By Jasmine Maringmei & Dr Tiameren Jamir

Across India, and increasingly in Meghalaya, National Quality Assurance Standards (NQAS) certification has become synonymous with “quality” in public health facilities. While certification creates measurable benchmarks and signals reform, an important policy question remains: does compliance with standards translate into better care for the mothers, children, and citizens who depend on the public system? Meghalaya’s commitment to strengthening its health system is evident. Significant administrative and financial investments are being made to ensure that public health facilities meet the National Quality Assurance Standards (NQAS). While the journey towards quality assurance continues, notable progress has been made under the NQAS framework.
In 2025, ten public health facilities, including several PHCs and a district hospital, secured NQAS certification. Moreover, a total of 91 Health and Wellness Centers (HWCs) across Meghalaya have achieved NQAS certification, marking a significant step in institutionalizing quality in primary care. This represents approximately 19.4% of the state’s HWCs, paving the way for broader system strengthening. These accomplishments are not limited to infrastructure upgrades but also reflect the sustained efforts of district teams, quality managers, frontline workers, and state-level leadership. Yet certification is only the beginning of the quality journey. NQAS requires facilities to meet standards across eight domains — service provision, patient rights, inputs, support services, clinical care, infection control, quality management, and outcomes.

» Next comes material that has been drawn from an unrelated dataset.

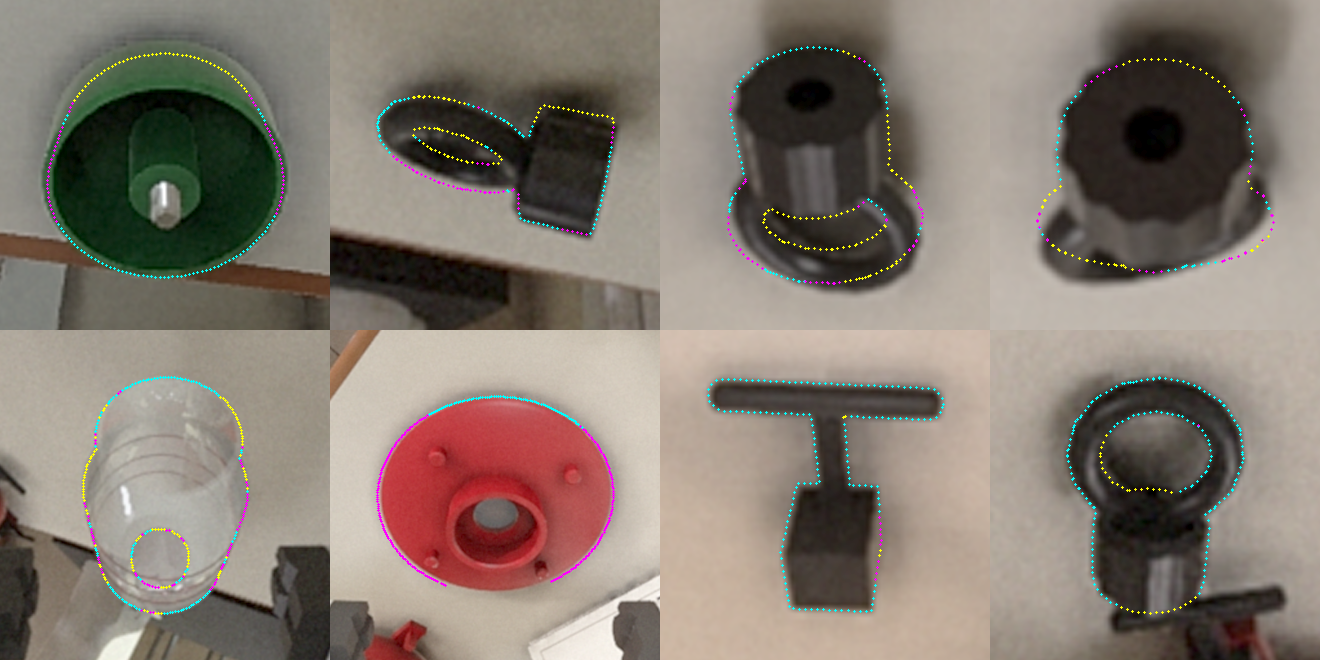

While meeting such standards is necessary for providing good-quality care, they do not automatically translate into better care, higher utilization, or greater patient trust. A facility can meet every checklist requirement and still fail the community it serves. This matters because a large share of Meghalaya’s population depends on the public system. Nearly half of all institutional births occur in government facilities, and over 93% of children receive vaccinations there (NFHS-5, 2019–20). In rural areas, the dependence is even higher: 93% of hospitalizations and more than half of outpatient visits are managed by the public system (NSSO, 2019). When such a significant proportion of maternal and child health services flows through PHCs and HWCs, certification cannot remain a symbolic exercise. It must translate into better care on the ground.
This gap is particularly visible at the HWC level in Meghalaya. Many centres continue to face shortages of medicines, limited diagnostics, unreliable power supply, and chronic human resource gaps. Vacancies in Mid-Level Health Provider (MLHP) posts, frequent transfers, and resignations disrupt continuity of care. These challenges are not unique to Meghalaya, but geography and remoteness amplify their impact.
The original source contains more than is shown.